Я вытер руки кухонным полотенцем и приблизился к нему. Я был уверен, что ночью он видел нас – или слышал, – и приготовился защищаться. Разумеется, то, что мы сделали, было не совсем по-товарищески по отношению к остальным, это я признавал – и радовался, что все случилось в последнюю ночь, иначе наша встреча обернулась бы полным провалом.
– Сядь.
Я плюхнулся в кресло – то самое, в котором по вечерам сидела Мара.
– Можешь поставить диск, который оставила Люс? Он должен быть в проигрывателе.

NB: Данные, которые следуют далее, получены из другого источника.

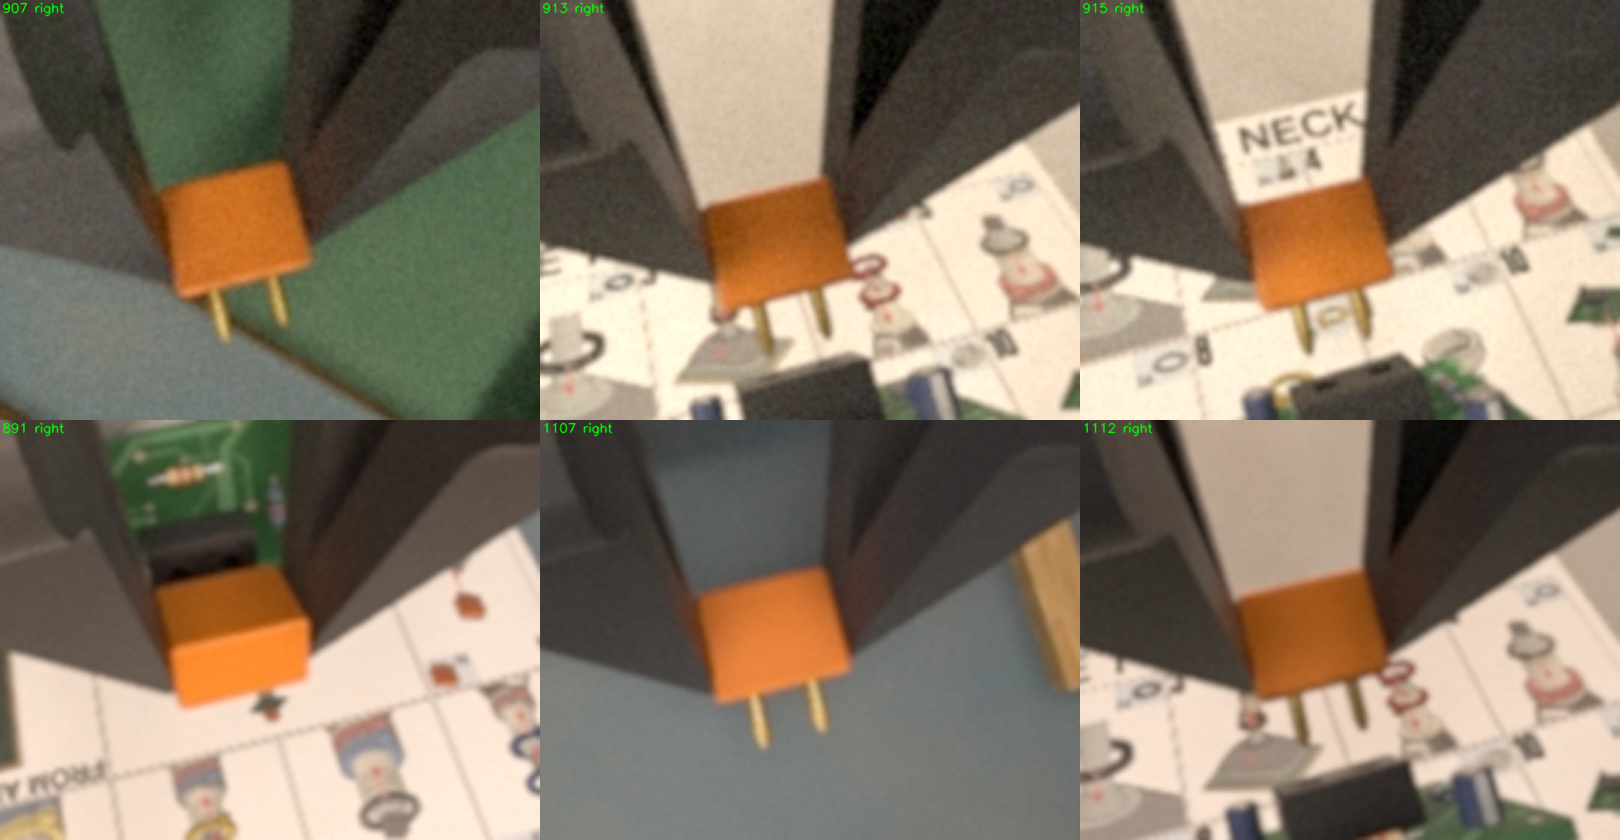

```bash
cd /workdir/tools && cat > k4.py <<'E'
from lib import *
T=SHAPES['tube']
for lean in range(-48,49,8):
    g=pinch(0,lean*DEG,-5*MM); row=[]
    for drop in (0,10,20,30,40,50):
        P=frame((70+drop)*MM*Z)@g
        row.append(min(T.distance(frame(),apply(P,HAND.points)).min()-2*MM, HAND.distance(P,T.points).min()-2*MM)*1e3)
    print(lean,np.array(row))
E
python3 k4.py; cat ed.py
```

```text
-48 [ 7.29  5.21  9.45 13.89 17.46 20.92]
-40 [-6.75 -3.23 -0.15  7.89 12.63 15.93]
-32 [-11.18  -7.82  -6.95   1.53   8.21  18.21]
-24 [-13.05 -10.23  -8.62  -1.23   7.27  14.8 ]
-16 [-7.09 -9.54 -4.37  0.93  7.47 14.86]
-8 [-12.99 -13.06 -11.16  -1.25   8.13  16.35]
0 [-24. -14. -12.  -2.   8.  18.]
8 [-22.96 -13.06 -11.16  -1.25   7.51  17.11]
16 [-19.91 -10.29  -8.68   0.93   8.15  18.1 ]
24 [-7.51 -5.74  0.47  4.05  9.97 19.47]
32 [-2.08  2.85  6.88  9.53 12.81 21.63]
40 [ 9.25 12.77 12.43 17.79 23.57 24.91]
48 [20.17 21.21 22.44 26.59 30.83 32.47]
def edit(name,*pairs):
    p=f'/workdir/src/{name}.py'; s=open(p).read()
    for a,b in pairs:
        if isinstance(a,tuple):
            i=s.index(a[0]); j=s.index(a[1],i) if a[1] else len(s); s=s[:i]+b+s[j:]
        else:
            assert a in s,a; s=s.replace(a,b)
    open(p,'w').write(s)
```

Я встал, включил музыку, убавил звук и вернулся в кресло. Я собирался объяснить ему, что у нас с Марой все произошло неожиданно, что ночью мы случайно столкнулись в коридоре и дальнейшее от нас уже не зависело. Мы повели себя как два юнца на каникулах за границей. Понимаешь, Жан? Как два юнца, которые встретились в три часа ночи, опьяненные сознанием полной свободы. Кто способен побороть в себе это чувство? Еще я собирался сказать ему, что мечтал об этом больше сорока лет. Не две недели, а сорок с лишним лет! Если бы мне пришлось ждать еще сорок лет, я стал бы столетним старцем. Конечно, я выгляжу моложаво и вообще в хорошей форме, но…
– Я болен.
– Что?
– Я болен.
Стоило ему произнести эти два слова, как я испытал секундное головокружение, нечто вроде легкого помутнения сознания, какое возникает при получении некоторых известий. За всю жизнь мы получаем их всего три или четыре раза, но забыть их невозможно. Мы помним, кто их нам принес, где, при каких обстоятельствах, в котором часу. Мы помним звуки голоса, сообщившего нам: «С вашим сыном случилось несчастье», «Я от тебя ухожу», «Ваша мать скончалась»… Я с первого дня знал, что Жан болен. Не заметить этого было нельзя. Он похудел, стал быстро уставать, его волосы потеряли блеск, а в лице появилась землистая бледность. Я ни о чем его не спрашивал, потому что боялся, что мой вопрос столкнет меня с реальностью. Трое остальных не видели Жана много лет и не могли заметить разницы. Если подумать, его плохое состояние бросалось в глаза: он пять раз засыпал на диване в гостиной, дважды отказался идти с нами на прогулку, хотя никакое колено у него не болело. Наверняка в ящике ночного столика у него припрятано с килограмм таблеток, которые он глотал втихаря, чтобы нас не тревожить.
– Что за болезнь?
– Серьезная болезнь. Гадская.
– То есть?
– У меня рак поджелудочной.
– Давно?
– Неизвестно. Но это он и есть.
– Будет операция?
– Нет. Резать поздно. Мне назначили химиотерапию. Сейчас как раз перерыв между двумя курсами. Вот я и решил воспользоваться моментом. – Он показал мне на небольшой бугорок у себя под рубашкой. – Я хожу с катетером под ключицей.